Der Stand bestimmt die Schlaglänge: Je offener der Stand (Fuss- und Hüftlinie), desto mehr schneidet der Schlägerkopf von aussen in den Sand. Der Ball wird dadurch entsprechend weniger vorwärts beschleunigt. Die Ziellinie, nach der der Schlägerkopf und die Schultern ausgerichtet sind, bleibt immer identisch.
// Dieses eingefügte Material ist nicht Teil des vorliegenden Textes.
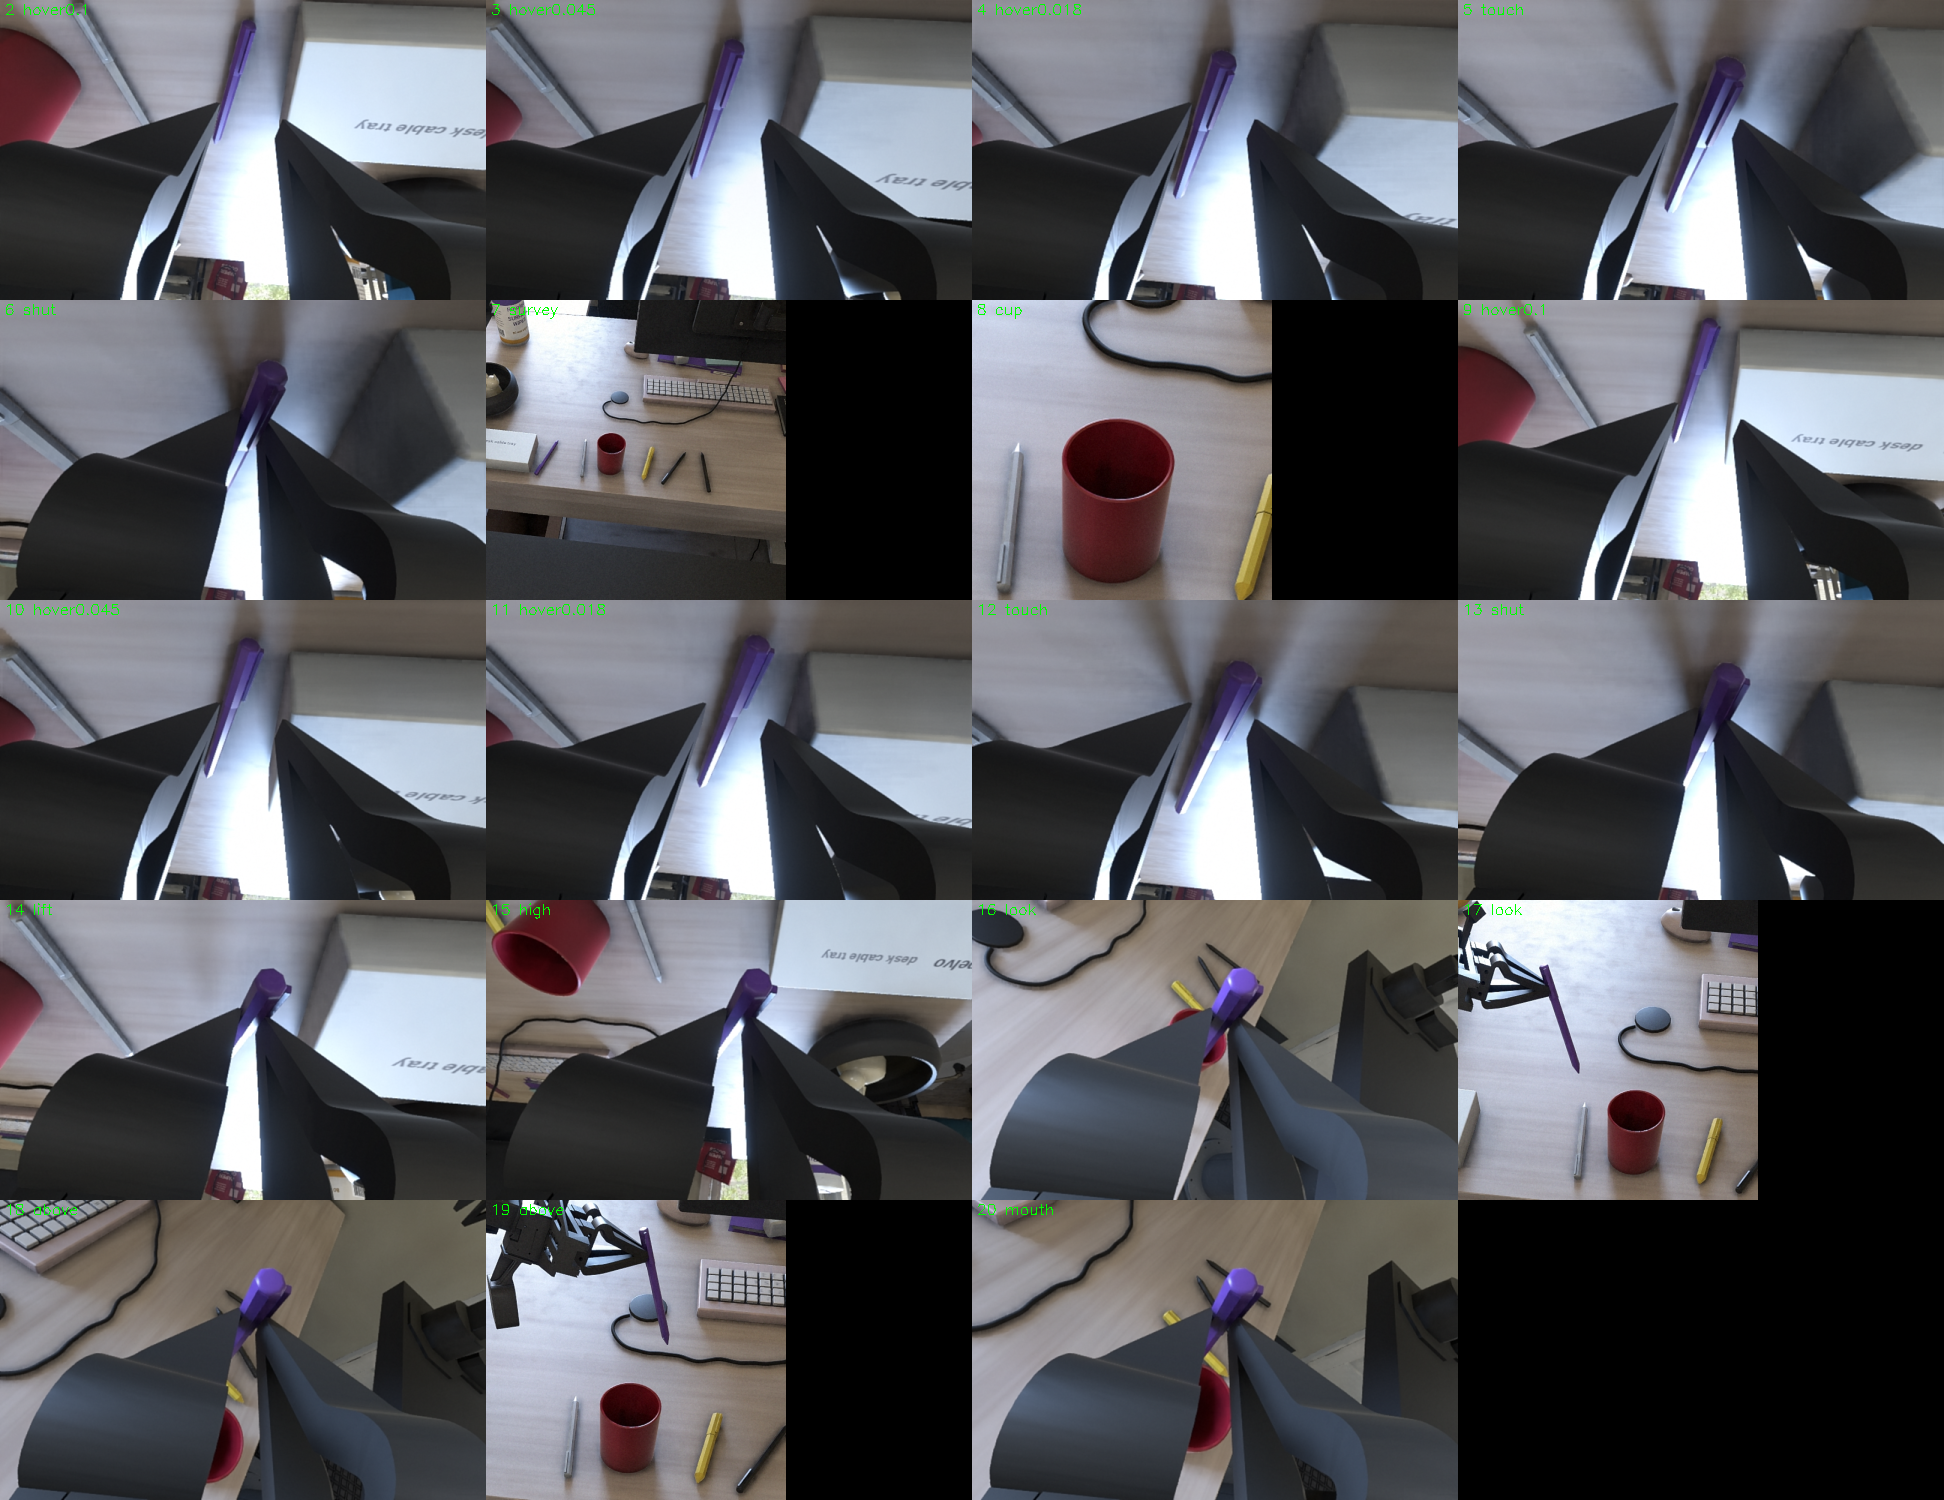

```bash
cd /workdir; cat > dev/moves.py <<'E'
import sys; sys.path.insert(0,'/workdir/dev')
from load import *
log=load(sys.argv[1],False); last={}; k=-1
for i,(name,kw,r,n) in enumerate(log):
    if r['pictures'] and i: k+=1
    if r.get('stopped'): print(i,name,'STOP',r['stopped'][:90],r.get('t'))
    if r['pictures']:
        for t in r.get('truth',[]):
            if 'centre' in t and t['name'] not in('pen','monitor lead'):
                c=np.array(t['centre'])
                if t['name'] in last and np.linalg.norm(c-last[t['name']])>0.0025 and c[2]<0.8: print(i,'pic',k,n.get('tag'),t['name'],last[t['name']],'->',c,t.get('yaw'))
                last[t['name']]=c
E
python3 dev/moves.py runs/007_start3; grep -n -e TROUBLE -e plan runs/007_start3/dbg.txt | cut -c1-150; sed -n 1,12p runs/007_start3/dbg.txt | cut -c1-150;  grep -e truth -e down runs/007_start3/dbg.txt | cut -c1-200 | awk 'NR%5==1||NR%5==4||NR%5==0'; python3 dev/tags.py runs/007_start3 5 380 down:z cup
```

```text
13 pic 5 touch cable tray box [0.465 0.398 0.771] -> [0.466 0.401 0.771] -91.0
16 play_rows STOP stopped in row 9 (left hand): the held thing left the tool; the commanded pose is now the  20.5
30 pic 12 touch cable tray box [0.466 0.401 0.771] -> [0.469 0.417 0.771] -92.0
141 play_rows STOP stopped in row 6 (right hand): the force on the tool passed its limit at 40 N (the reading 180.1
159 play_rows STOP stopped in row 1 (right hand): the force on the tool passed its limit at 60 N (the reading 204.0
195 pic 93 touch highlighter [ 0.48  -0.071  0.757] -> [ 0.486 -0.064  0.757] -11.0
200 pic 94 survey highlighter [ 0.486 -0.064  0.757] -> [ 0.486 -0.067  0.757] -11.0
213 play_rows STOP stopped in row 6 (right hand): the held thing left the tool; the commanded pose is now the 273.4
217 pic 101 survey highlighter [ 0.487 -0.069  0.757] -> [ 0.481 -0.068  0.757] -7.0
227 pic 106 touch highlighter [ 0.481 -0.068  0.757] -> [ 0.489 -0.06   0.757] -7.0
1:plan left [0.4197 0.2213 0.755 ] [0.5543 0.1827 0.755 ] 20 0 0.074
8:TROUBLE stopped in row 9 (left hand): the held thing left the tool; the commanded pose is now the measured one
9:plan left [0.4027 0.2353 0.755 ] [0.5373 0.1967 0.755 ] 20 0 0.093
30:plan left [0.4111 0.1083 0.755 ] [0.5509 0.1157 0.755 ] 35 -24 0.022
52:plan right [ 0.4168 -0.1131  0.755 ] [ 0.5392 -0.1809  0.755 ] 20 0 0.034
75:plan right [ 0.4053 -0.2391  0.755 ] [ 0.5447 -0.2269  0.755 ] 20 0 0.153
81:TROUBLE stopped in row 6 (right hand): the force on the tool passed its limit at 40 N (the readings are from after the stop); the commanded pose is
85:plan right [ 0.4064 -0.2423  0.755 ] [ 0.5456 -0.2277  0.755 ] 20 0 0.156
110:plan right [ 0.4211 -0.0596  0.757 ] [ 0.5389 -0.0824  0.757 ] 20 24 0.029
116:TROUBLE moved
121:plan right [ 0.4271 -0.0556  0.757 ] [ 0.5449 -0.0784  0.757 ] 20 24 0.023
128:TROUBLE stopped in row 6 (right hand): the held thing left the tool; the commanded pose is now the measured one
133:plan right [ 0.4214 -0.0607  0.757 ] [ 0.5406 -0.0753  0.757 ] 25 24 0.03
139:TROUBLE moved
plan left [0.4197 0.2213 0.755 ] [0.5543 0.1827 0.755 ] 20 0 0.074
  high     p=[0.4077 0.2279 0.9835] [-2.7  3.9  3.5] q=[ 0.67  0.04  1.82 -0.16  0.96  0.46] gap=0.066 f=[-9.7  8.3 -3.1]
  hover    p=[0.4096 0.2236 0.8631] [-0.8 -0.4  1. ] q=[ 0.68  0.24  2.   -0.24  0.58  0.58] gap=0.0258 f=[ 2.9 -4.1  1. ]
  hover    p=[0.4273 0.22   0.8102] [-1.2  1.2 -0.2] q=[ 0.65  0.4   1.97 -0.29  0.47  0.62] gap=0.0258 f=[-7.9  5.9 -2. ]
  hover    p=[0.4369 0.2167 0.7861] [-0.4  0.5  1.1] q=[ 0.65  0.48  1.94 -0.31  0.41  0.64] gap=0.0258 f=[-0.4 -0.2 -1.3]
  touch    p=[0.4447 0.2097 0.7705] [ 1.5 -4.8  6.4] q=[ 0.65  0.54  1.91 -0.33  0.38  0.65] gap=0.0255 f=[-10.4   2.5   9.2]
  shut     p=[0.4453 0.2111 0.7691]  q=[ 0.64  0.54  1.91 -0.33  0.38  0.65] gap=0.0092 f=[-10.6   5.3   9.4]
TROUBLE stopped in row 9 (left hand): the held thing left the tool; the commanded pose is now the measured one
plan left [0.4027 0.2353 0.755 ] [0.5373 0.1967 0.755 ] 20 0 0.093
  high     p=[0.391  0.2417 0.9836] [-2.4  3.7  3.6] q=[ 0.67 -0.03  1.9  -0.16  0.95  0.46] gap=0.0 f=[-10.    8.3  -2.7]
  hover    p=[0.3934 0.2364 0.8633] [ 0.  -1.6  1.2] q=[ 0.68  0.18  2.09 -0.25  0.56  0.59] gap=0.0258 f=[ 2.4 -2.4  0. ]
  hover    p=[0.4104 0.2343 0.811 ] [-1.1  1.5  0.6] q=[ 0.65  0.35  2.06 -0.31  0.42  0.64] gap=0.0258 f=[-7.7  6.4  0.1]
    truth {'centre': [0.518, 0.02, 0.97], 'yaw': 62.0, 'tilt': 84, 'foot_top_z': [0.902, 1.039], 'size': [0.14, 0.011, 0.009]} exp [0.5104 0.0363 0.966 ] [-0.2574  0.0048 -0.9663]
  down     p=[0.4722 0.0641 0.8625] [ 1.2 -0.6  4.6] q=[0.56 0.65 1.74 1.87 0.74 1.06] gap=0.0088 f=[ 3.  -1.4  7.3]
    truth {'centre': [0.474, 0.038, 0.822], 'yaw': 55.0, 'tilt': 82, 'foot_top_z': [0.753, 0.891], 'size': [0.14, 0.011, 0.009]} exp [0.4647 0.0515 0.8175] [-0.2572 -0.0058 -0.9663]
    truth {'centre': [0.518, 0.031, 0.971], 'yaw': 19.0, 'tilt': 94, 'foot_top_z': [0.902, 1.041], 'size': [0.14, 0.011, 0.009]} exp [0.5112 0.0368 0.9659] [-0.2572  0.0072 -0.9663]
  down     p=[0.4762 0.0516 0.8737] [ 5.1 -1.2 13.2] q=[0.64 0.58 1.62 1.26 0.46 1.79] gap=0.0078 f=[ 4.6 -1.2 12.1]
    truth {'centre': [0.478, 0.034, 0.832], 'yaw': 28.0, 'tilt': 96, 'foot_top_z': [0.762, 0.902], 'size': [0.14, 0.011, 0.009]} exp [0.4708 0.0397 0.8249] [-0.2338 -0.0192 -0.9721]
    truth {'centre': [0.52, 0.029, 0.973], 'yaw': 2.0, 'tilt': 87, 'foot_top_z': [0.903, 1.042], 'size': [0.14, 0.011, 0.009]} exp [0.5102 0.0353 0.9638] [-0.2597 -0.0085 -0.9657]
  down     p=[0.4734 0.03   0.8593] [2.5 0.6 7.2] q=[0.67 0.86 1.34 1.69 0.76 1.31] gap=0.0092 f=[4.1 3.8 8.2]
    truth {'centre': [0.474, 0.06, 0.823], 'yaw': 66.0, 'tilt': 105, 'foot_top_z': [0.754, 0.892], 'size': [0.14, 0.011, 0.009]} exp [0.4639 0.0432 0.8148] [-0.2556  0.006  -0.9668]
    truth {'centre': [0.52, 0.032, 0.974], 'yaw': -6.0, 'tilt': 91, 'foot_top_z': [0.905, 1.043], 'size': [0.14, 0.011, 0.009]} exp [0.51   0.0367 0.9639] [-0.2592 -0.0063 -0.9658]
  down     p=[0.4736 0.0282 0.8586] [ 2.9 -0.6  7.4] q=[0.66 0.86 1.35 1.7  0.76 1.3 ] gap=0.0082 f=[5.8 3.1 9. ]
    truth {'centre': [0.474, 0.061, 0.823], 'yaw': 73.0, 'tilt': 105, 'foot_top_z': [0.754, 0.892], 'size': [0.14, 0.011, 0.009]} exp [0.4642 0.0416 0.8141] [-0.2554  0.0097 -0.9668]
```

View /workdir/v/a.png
Das Rezept für ein gutes Bunkerspiel mutet relativ einfach an, doch – die Tourspieler haben es dem Beobachter in Crans-Montana wieder aufs Neue bewiesen – ohne einige Übung bleibt die Theorie ein Papiertiger. Und bis man bei einem Schlag in den Bunker ohne aus Angst aufzustöhnen locker feststellen kann: «Besser aus dem Sand als aus dem Rough», muss man schon einige Trainingssessionen im Bunker verbracht haben.
Bunkerschlag in der Aufwärtsneigung (Uplie): Der Körper ist gerade über dem Ball, der Schlag entspricht dem, wie er im Flachen ausgeführt wird (Bild links). Das Körpergewicht muss unbedingt links bleiben, denn in dieser Lage ist die Versuchung, den Ball «löffeln» zu wollen, besonders gross (rechts).
Bunkerschlag in der Abwärtsneigung (Downlie): Der Körper ist parallel zur Neigung ausgerichtet. Der Schlag muss in dieser Lage steiler erfolgen, das Körpergewicht sollte hier unbedingt links bleiben, denn der Schläger würde sonst beim Schwung in der aufsteigenden Schräge anstossen (Bild links). Ohne Anpassung an die Neigung des Bunkers lässt sich kaum ein korrekter Schwung ausführen, ein Fehlschlag wird die Folge sein (rechts).